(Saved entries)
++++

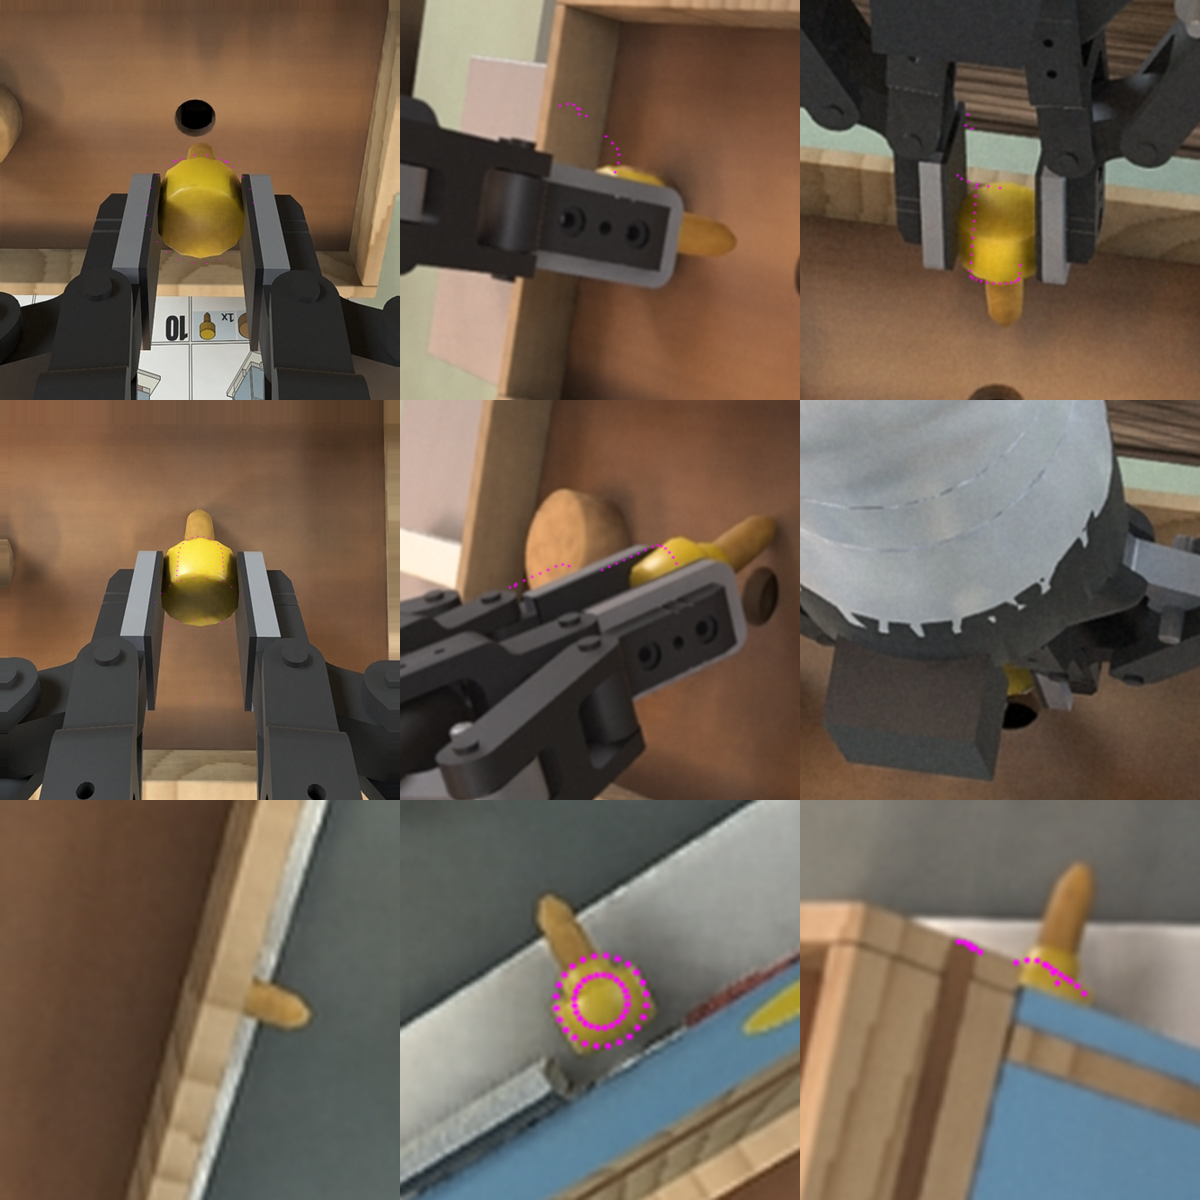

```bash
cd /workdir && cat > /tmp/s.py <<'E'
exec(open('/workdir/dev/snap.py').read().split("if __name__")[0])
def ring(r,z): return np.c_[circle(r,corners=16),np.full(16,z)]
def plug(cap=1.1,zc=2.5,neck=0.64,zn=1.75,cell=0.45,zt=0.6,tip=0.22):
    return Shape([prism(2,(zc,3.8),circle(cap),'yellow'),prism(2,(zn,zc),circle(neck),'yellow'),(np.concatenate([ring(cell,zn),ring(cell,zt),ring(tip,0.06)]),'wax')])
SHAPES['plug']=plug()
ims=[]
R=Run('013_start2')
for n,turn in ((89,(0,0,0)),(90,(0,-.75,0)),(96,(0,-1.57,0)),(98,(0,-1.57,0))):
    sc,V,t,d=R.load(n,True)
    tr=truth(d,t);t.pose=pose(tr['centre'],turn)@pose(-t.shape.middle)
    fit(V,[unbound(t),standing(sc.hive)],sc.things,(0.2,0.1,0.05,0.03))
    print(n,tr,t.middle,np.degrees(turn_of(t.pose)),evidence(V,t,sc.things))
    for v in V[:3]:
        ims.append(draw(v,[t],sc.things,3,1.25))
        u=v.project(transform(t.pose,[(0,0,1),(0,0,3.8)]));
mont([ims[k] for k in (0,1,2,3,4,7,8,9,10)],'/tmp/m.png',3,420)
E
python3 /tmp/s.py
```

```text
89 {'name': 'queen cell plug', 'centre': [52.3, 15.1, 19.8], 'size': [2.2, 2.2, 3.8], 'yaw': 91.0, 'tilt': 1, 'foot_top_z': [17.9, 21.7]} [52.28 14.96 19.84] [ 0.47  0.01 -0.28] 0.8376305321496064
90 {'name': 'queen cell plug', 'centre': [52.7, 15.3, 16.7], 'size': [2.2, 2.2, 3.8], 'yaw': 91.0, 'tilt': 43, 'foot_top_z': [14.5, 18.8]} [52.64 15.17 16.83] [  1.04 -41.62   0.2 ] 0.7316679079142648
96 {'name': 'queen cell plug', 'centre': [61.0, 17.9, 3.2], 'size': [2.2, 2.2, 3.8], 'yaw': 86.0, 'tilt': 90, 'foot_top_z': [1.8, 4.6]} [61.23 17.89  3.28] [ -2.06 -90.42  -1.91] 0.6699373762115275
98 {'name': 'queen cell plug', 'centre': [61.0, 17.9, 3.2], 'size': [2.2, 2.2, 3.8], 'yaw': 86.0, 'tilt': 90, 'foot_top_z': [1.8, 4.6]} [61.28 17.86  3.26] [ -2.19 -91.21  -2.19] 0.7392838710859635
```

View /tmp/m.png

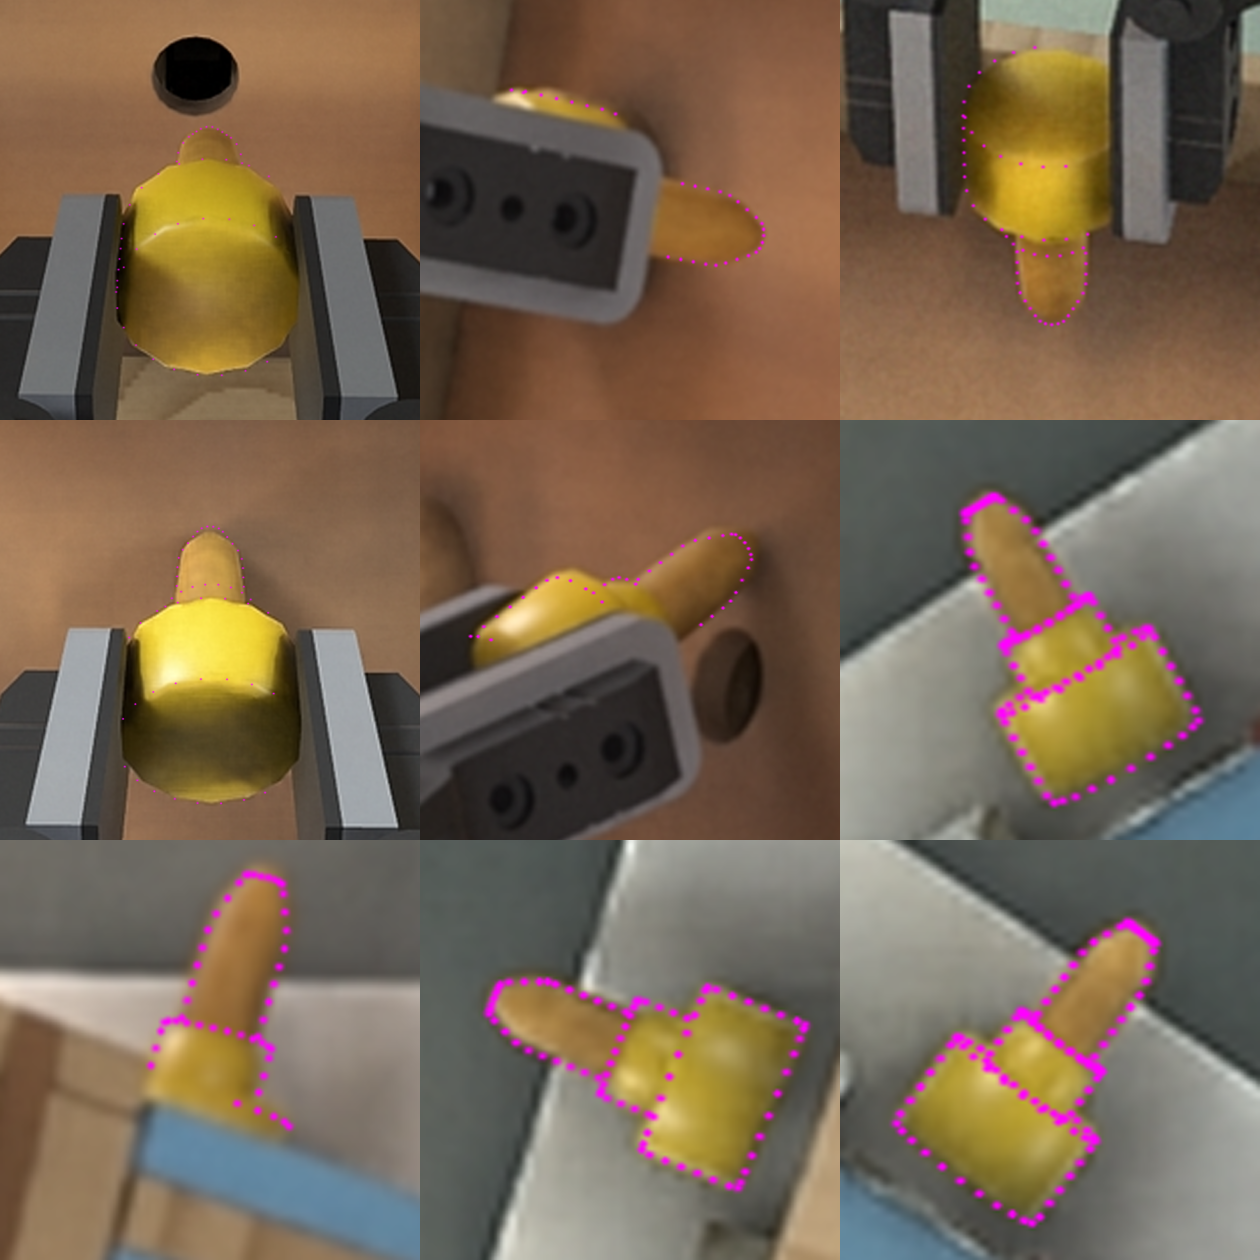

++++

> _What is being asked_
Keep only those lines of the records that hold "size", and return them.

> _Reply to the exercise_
89 {'name': 'queen cell plug', 'centre': [52.3, 15.1, 19.8], 'size': [2.2, 2.2, 3.8], 'yaw': 91.0, 'tilt': 1, 'foot_top_z': [17.9, 21.7]} [52.28 14.96 19.84] [ 0.47  0.01 -0.28] 0.8376305321496064
90 {'name': 'queen cell plug', 'centre': [52.7, 15.3, 16.7], 'size': [2.2, 2.2, 3.8], 'yaw': 91.0, 'tilt': 43, 'foot_top_z': [14.5, 18.8]} [52.64 15.17 16.83] [  1.04 -41.62   0.2 ] 0.7316679079142648
96 {'name': 'queen cell plug', 'centre': [61.0, 17.9, 3.2], 'size': [2.2, 2.2, 3.8], 'yaw': 86.0, 'tilt': 90, 'foot_top_z': [1.8, 4.6]} [61.23 17.89  3.28] [ -2.06 -90.42  -1.91] 0.6699373762115275
98 {'name': 'queen cell plug', 'centre': [61.0, 17.9, 3.2], 'size': [2.2, 2.2, 3.8], 'yaw': 86.0, 'tilt': 90, 'foot_top_z': [1.8, 4.6]} [61.28 17.86  3.26] [ -2.19 -91.21  -2.19] 0.7392838710859635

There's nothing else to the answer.